El policía que ostentaba el mando dijo:
—Retenedle aquí unos instantes para que la señora X pueda marcharse del barrio sin que nadie la siga. Usted se encargará de que llegue a su casa sin complicaciones, Dillon.
—¿Y la señora Scalento? —pregunté.
—Tranquilícese; esto no es grave y nosotros nos ocuparemos de ella.
—Pobre señora Scalento —dije al salir acompañada por mi escolta—. He de comprar otro geranio.
* * *
La identificación del detenido fue rápida, pero a mí me resultó tan desagradable como la extracción de una muela sin anestesia. Ignoro por qué tuvimos que someternos a este requisito, pues, según mi pacto con Weill, yo no debía figurar en aquel asunto.

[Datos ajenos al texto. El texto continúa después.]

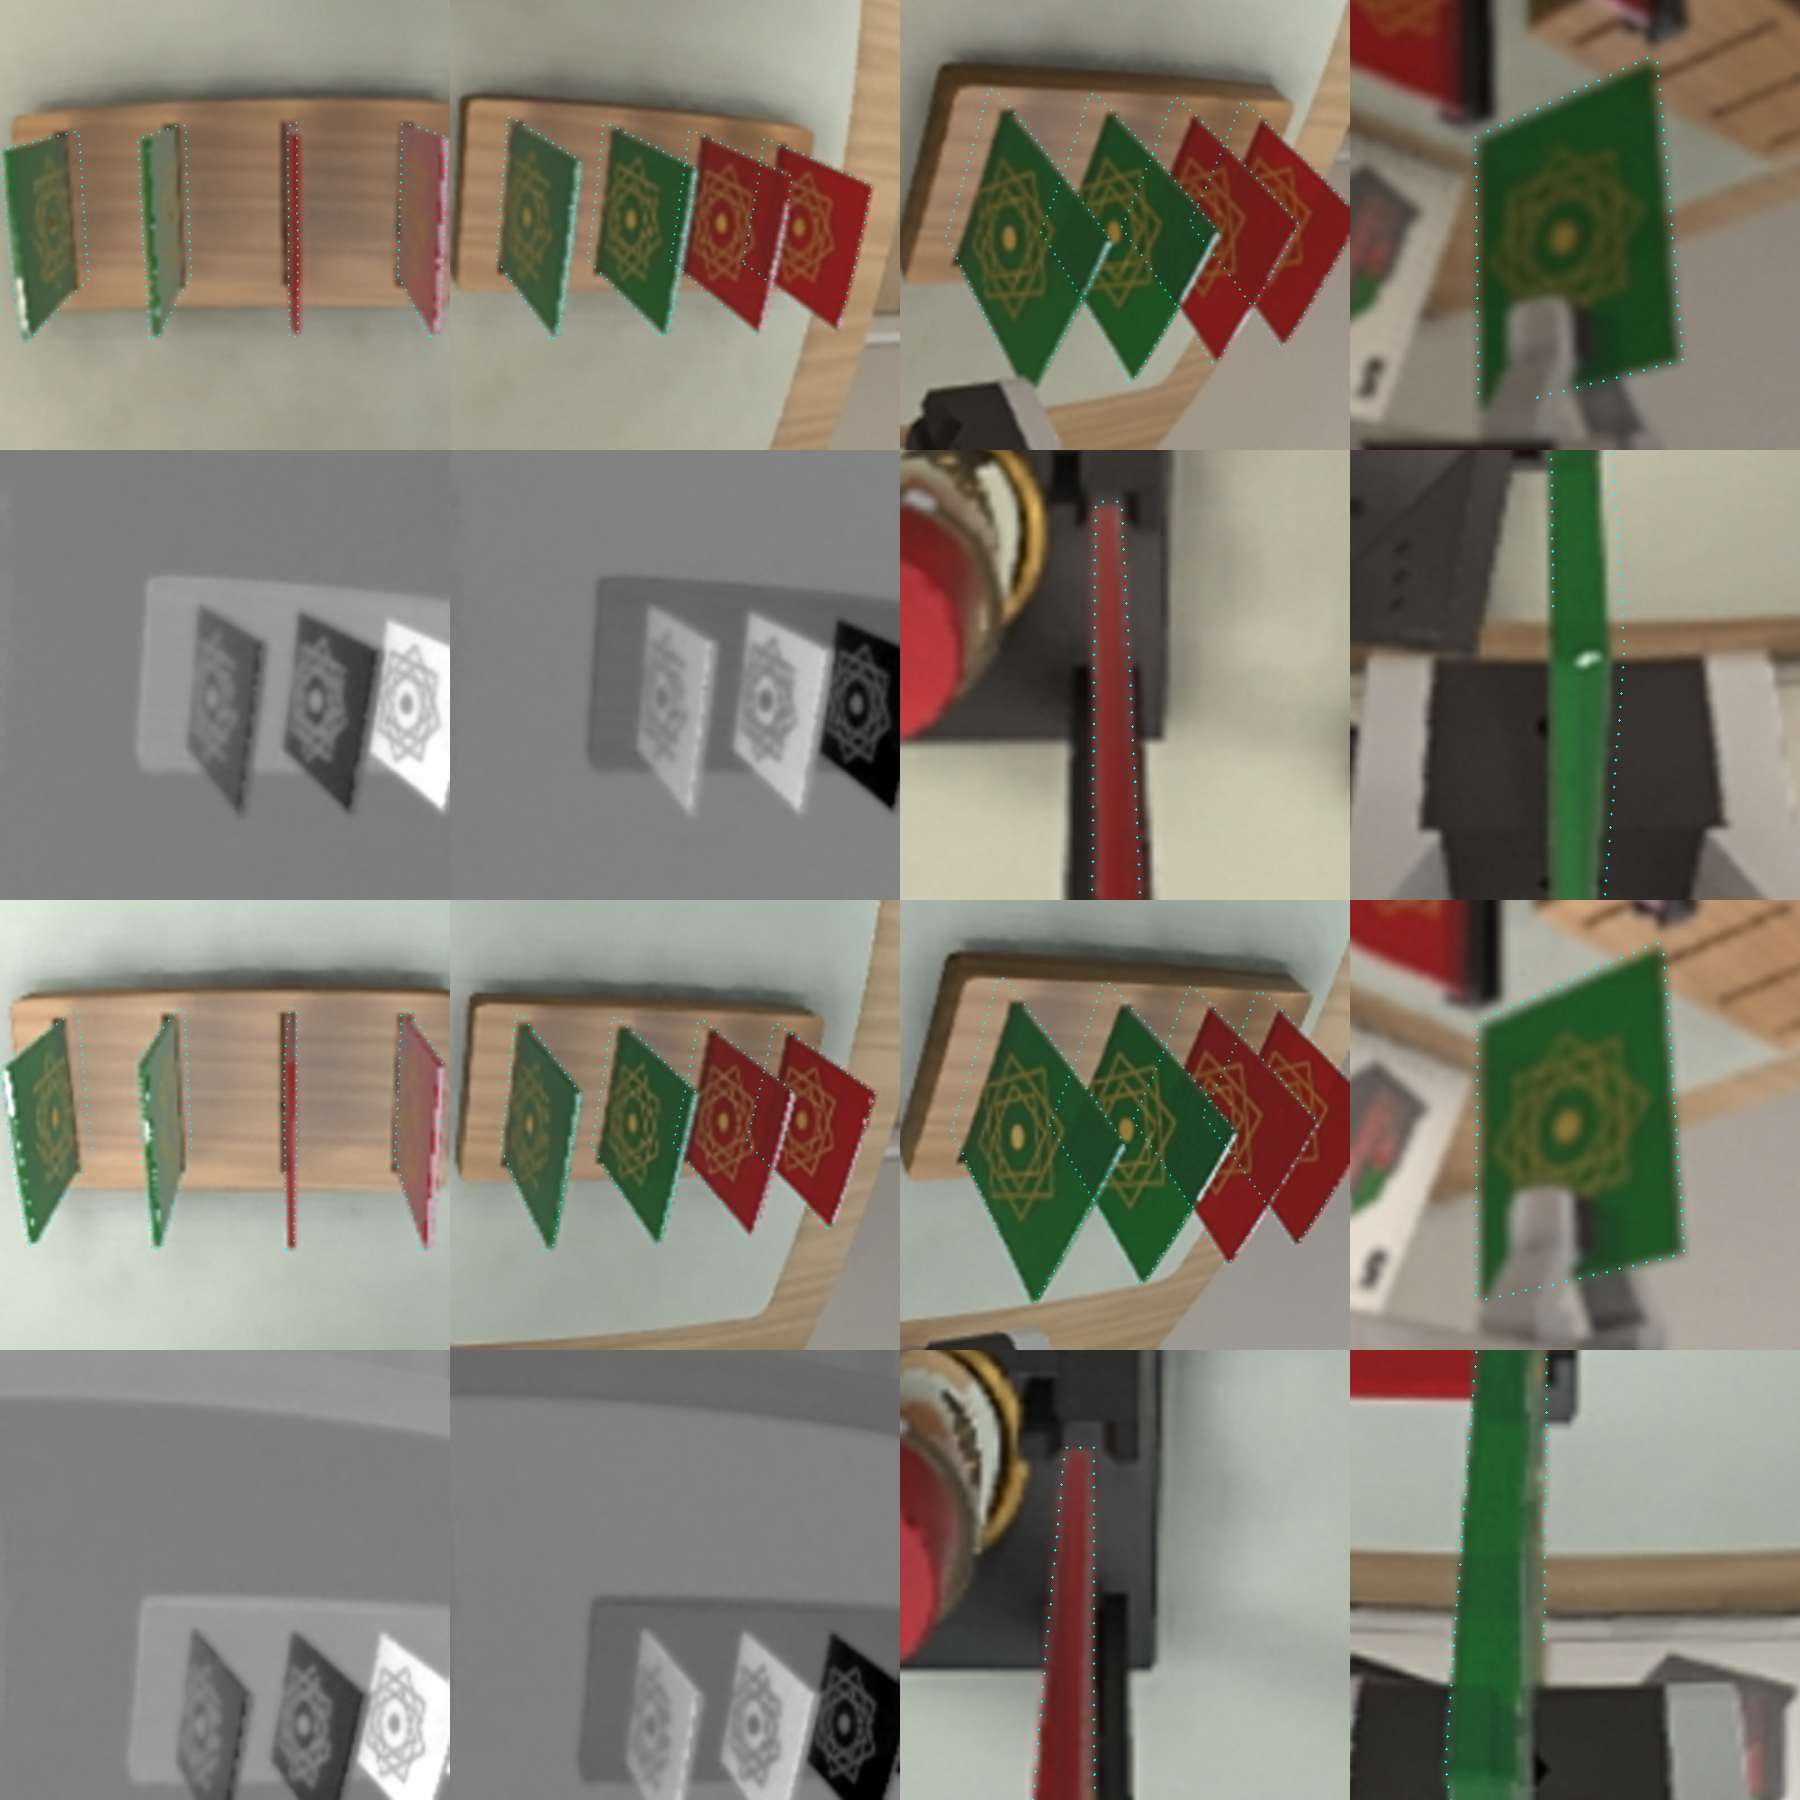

La escena se desarrolló en el despacho del teniente, donde un fornido policía vigilaba la puerta para mantener a distancia a los curiosos, aunque fueran de la «casa».
—Tráiganle.
No levanté los ojos hasta que se detuvieron ante mí los pasos del detenido.
—Señora X, ¿es este hombre el mismo que usted vio en el apartamento que ocupaba el llamado John Carpenter, el pasado quince de abril, hacia las cuatro y media de la madrugada?
Mi voz sonó como una campana:
—Sí, es el mismo.
—¿Iba armado?
—Sí, tenía un revólver en la mano.
—Levántese, por favor, y tenga la bondad de repetir esta declaración bajo juramento.
Obedecí y me tendieron una Biblia, sobre la que puse la mano derecha, como si estuviéramos ante un tribunal. Fui repitiendo las palabras que me dictaban: «… toda la verdad y nada más que la verdad», para añadir luego:
—Juro solemnemente que vi a este hombre, armado con una pistola, en el piso que ocupaba John Carpenter, el pasado quince de abril, hacia las cuatro y media de la madrugada.
La voz de Nelson, aunque quebrada por la fatiga, rompió el silencio para decir:
—No puede echarme eso a la espalda. No le maté, ¿comprenden? ¡No le maté!
—No, y tampoco mataste a Little Patsy O’Connor, ¿verdad? ¿Ni a Schindel? ¿Ni a Duke Bidderman, ante su casa, cuando iba a bajar del coche? Vamos, lleváoslo.
—¡Les está mintiendo! —gritó Nelson—. Fue ella quien lo mató y ahora por medio de ustedes quiere cargármelo a mí.
Lo sacaron a rastras de la habitación, mientras seguía lanzando imprecaciones. Al cerrarse la puerta, se atenuaron sus gritos, pero aún le oí cuando se alejaba por el pasillo.
Weill se volvió hacia mí y con la punta de los dedos me tocó la mano enguantada, para tranquilizarme, pues aquella escena violenta me hacía temblar a pesar mío.
—Ya está. Aquí termina su participación en este asunto. Váyase a su casa y olvídelo todo.
Me era fácil volver a casa, pero, en cuanto a olvidar, estaba mucho menos segura de conseguirlo.
—He visto que hacía copiar a máquina mis declaraciones al identificarle —balbucí con inquietud.
—Sí, y voy a hacerles firmar otras declaraciones acerca de todo lo ocurrido a los testigos que se encontraban en el despacho. En otras palabras, preparo un testimonio de su testimonio. No se preocupe lo más mínimo. Me he puesto de acuerdo con el fiscal para proceder así.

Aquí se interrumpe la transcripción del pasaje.